Giving Myself Permission: Putting Fear and Doubt In Their Place. Pennie Murray
Чтение книги онлайн.
Читать онлайн книгу Giving Myself Permission: Putting Fear and Doubt In Their Place - Pennie Murray страница 7
The same thing is true when it comes to buying a house. A person saves up enough money to buy the house, but they fail to realize that it will take more than a monthly house payment to manage it. Ultimately, they lose their homes because they carried their apartment mindset into their new home and lost it all! Let me say it another way. You can’t own a business with an employee’s mindset.
I have heard people say, “You can take the person out of the country, but you can’t take the country out of the person.” Another saying goes, “You can take the person out of the ghetto, but you can’t take the ghetto out of the person.” The undertone of both these statements that applies to every area of our lives is you have to transform your attitude and mindset if you want to change the results you get in life.

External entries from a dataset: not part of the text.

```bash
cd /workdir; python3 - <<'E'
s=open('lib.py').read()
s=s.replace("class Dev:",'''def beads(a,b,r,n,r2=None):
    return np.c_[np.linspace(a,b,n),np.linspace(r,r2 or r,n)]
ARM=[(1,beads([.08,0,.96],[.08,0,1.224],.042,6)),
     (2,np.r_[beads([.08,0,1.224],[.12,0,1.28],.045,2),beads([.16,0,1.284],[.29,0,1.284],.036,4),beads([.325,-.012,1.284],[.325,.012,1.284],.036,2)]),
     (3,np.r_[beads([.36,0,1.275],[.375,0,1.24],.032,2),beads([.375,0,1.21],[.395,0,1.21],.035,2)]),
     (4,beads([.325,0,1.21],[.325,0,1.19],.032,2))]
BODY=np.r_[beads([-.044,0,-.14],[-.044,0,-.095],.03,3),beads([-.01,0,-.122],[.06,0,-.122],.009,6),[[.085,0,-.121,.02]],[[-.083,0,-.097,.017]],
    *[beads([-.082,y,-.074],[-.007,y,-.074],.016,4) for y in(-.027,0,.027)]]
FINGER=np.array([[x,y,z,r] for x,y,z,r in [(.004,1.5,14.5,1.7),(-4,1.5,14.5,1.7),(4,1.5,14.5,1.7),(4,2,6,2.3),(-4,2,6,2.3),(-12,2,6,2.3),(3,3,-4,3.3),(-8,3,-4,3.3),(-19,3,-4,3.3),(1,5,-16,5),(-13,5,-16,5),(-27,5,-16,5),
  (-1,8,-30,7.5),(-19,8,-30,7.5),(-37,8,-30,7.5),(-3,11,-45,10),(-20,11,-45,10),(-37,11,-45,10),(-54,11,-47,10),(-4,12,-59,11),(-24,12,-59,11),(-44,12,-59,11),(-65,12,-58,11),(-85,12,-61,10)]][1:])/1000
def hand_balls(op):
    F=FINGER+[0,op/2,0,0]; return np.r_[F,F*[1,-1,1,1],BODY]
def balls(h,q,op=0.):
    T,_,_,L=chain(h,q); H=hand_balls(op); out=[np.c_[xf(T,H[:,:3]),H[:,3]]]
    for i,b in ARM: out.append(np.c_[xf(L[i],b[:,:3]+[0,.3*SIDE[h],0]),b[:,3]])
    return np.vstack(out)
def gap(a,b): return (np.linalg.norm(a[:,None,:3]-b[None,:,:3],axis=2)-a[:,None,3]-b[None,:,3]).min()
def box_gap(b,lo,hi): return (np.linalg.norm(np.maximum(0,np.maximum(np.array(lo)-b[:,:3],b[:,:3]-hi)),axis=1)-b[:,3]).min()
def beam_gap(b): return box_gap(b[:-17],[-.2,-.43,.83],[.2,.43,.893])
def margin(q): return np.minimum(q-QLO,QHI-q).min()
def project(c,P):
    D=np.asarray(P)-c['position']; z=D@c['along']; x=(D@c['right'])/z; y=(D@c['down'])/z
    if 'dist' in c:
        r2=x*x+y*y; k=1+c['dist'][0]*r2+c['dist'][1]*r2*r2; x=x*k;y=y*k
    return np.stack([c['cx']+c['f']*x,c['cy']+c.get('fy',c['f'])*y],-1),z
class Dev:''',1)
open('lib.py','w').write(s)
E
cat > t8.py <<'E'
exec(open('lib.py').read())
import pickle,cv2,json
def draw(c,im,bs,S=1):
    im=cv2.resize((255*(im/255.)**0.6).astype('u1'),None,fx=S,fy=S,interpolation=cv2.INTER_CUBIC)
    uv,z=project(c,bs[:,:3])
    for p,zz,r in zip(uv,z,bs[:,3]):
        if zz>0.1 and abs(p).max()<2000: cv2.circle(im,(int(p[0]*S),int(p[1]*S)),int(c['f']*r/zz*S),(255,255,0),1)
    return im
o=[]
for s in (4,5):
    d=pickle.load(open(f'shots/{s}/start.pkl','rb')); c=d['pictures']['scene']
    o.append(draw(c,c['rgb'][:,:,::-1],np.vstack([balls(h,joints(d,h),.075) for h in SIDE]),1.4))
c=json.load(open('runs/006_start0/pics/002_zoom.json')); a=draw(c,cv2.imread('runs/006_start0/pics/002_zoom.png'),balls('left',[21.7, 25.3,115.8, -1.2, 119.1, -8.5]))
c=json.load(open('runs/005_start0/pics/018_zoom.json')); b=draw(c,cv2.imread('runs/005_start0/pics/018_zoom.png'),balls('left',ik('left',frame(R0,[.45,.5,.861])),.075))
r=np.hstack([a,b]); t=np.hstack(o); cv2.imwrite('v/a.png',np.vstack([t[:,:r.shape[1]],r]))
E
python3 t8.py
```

Whether your goal is to be successful in improving your quality of life, getting or maintaining love, or fulfilling your life’s purpose, you have to cultivate a fertile mindset that will sustain the success you desire. By taking the time to do your self-work— changing your attitude about success — you will have a more confident and deliberate start. You will also avoid the unconscious tendency to sabotage your efforts, and experience greater results!
Self-Permission Challenge
For your first challenge, I want you to accept for just five minutes that it’s “possible” to put the fears or doubts you have in specific areas of your life in their place. Start by selecting the simplest area of your life that you want to experience success in. After you have identified that area, answer the following questions:
1.What is most gratifying to you about the positive choices you’ve made in this area of your life?
2.When you have experienced success in this area what do you attribute it to?
3.What in this area is important for you to keep, strengthen, or preserve?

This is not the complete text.